Johnblackthorn · 56-60, M
@Cierzo I didn't agree with your opening statement, but I do agree with this one.
Either lock down or don't there's no point in some people staying at home and only going out for essentials if their kids are going to school.
Why are pubs open, the reason for drink driving laws are because drunk people make terrible decisions, but it's apparently ok to get drunk in a pandemic.
I'm in the UK we, like everyone else had safe travel corridors so that we could go on holiday, why? At best this would slowly spread the virus if we flew on our own, unfortunately it is deemed appropriate to put a few hundred people in a tube while recirculating the air for a few hours and pretend there's no risk!
Our lock downs are an ineffective inconvenience and nothing more.
Cierzo · M
@JohnblackthornThe lockdowns we have had and are having now in Europe are just destroying economy and curbing people's freedoms without giving any positive results, because there are too many holes in them.
So it is either FULL lockdown, or no lockdown. What we are going through just has the drawbacks of both, but no advantages.
Mugin16 · 46-50, M
Lockdowns destroy the economey, that is undisputed. And exactly for that reason, my country's government has refused to decree a second lockdown.
Elessar · 26-30, M
@Mugin16 [quote]manage the pandemic in a way to have enough capacity in hospitals to take care of the very small number of infected people who are severe cases.[/quote]
But in fact that's why they're likely to enact a new (softer?) lockdown, at least here in Italy. Healthcares are going towards saturations, in some regions the situation is already near-critical.
Mugin16 · 46-50, M
@Elessar Yes, but do we really need a lockdown for that? Wouldn't it be better that old people and people with existing health problems get locked down while everybody else can still go to work, eat out, go to bars and pubs and concerts and football matches and allow cultural and sport activities?
Elessar · 26-30, M
@Mugin16 No, it wouldn't work. Old people have to eat too, and to do so they'll have to interact with younger ones no matter what. Society can't be compartmentalized easily, in practice. Also, the fact it attacks predominantly older folks doesn't mean younger/healthy ones are safe either; 27% of the hospitalized people here are <50 and perfectly healthy before catching covid-19 and now being either with a CPAP or worse, intubated. This with a semi-lockdown, you can imagine the numbers will increase if we pretend everything's over when it actually isn't.

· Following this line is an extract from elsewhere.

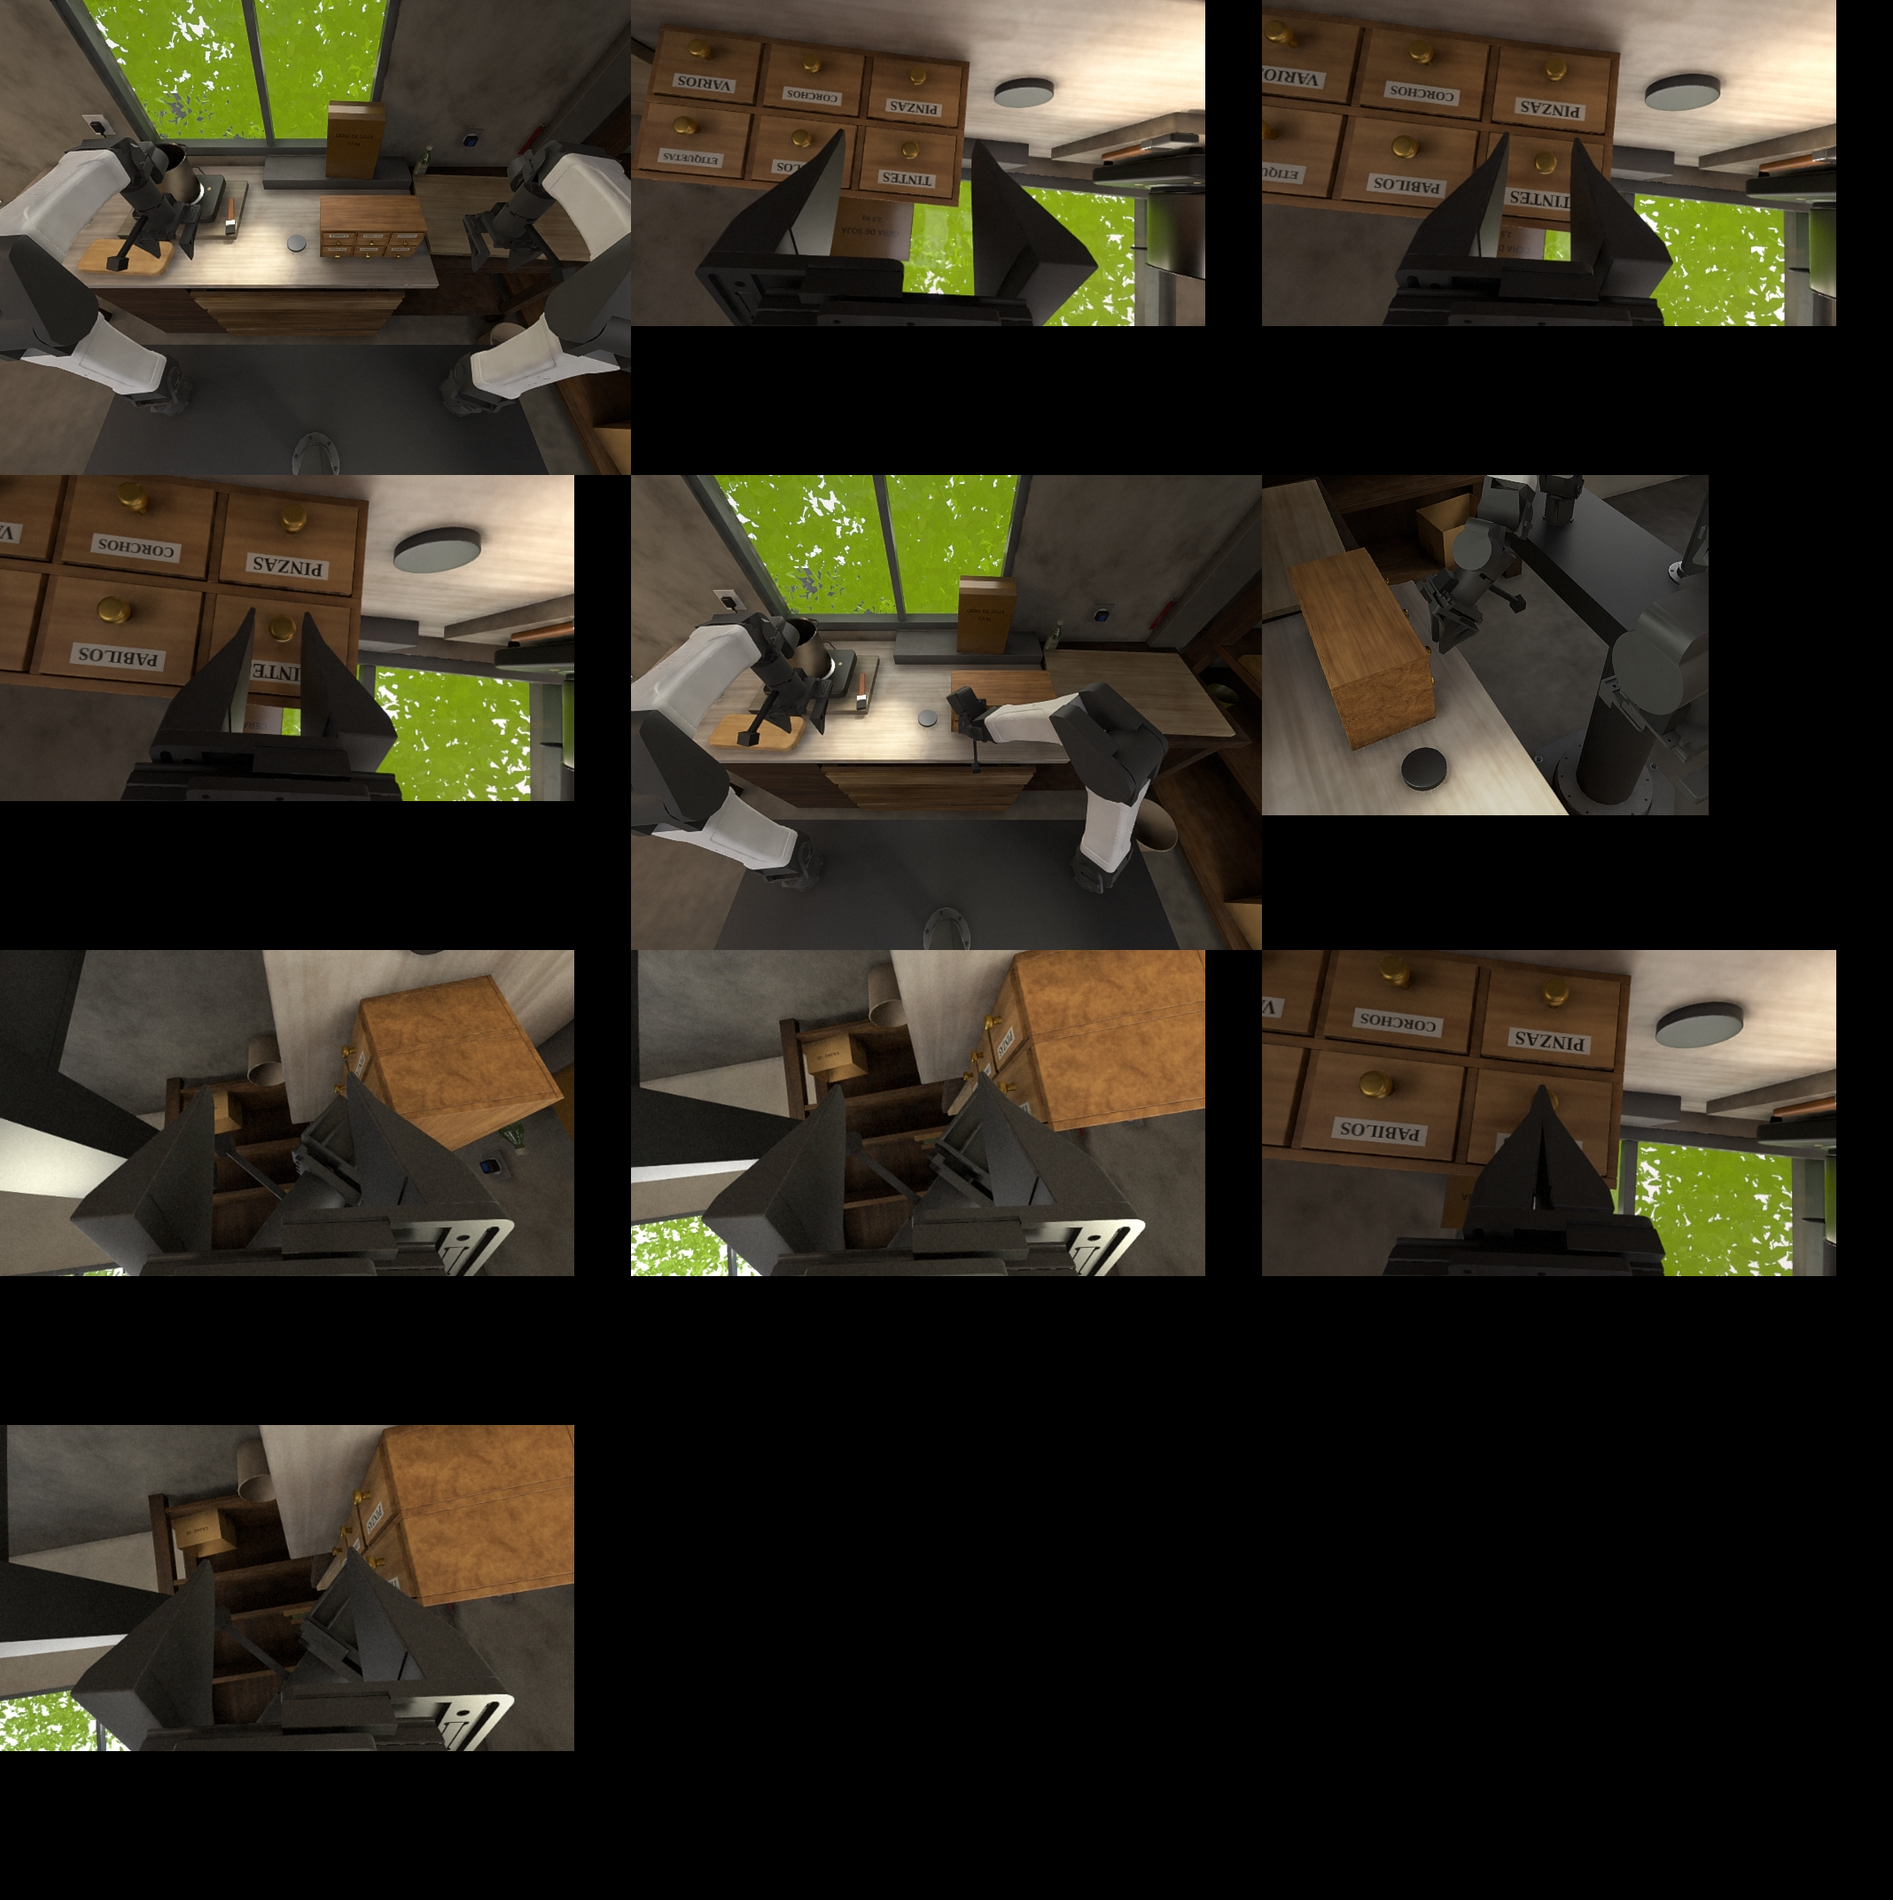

The fact is, in Japan (which is quite densely populated), they averted a lockdown simply by observing three basic rules (masking, distancing, handwashing). Here, instead, we're all paying the cost for [i]freedumbs[/i].
novembermoon · 51-55
I really wonder why virus numbers don’t seem to be coming down in Europe. I hear it on the news every day now. I hope things get better soon.
SW-User
No one’s starving and America isn’t collapsing economically from lockdowns. America is just full of self-centered tards that can’t follow simple guidelines that help prevent the spread of an illness, thus exasperating the situation to a ridiculous level.
SW-User
i like the label [b]nihilist[/b] better.